Preface to Poems From A Civil WAr
It is now two decades since the war started, and there seem to be no closure to the tragedy.
This volume of poetry consists of 12 short poems and the longer poem, A Time for Peace, which are a result of my own reflection and response to this disaster affecting my own people the Acholi. Thematically, the poems are complete in themselves: they are reflections from my experiences and understanding of the war.
They are also part of a larger issue – mainly, the idea of pursuing the realisation of liberty and peace in place of the continuing strife and abject human suffering.
Secondly, this collection of poems is also a means of drawing attention to the need for the intellectual re-examination of the plight of the Acholi, by Acholi thinkers and intellectuals themselves, as people who have a practical and immediate interest in the matter themselves. Let them be at the forefront of unearthing the roots of the problem that has so far resisted illumination.
Something is wrong somewhere.Otherwise, twenty years is too long for the Kony phenomenon to have persisted without it being extinguished. My conviction is that Acholi intellectuals have been too random, muted or distant in the manner they have tackled the challenge of examining and systematically publishing their ideas and findings concerning the tragedy. There are no popularised revelations distilled from careful, incisive study done as a service to the people in Acholi facing the displacements, hardships, dilemma, and terror, and to the people of Uganda, who are mystified by the intractability of the war.
Again, from another perspective, certain of us in the nation have been holding certain standpoints, futile positions, and parading them as the solutions for our plight. And our failure to resolve this human tragedy remains.
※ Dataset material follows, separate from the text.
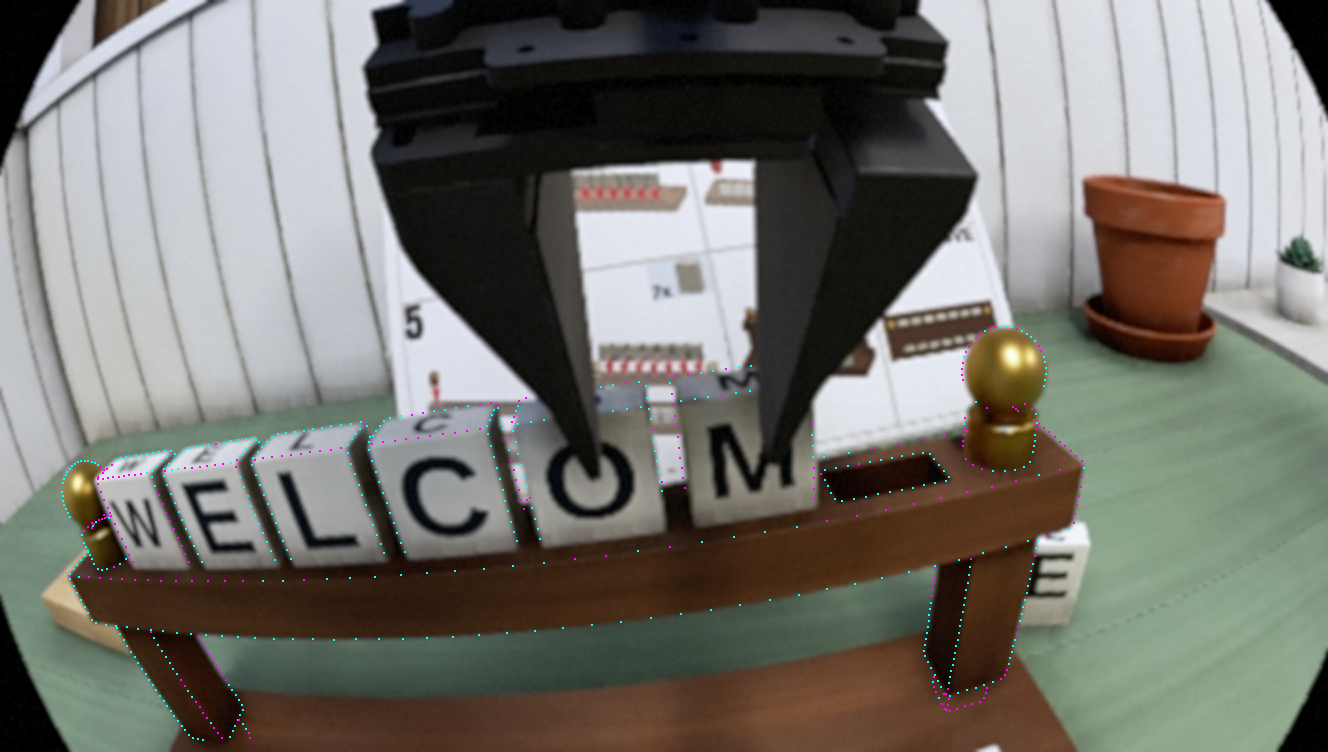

We refuse to look at alternatives, especially through careful investigations and searching, through listening to the earnest appeals and counsel of people in the eye of the storm itself, through admitting the underlying defeat we inhabit because we have all these years been pursuing our pet, precious tried and disastrous approach…
But it is a mark of humility, that great facilitator of success and true victory, if we could admit that there has been fatal errors in the ways we are governed our societies and – especially in rule and authority, that our attitude towards this particular constituency we are ruling over has been one of selective, even cynical accountability.
It is this change of heart and attitude, this admission of partial culpability, that with help us begin to do right by the people of northern Uganda.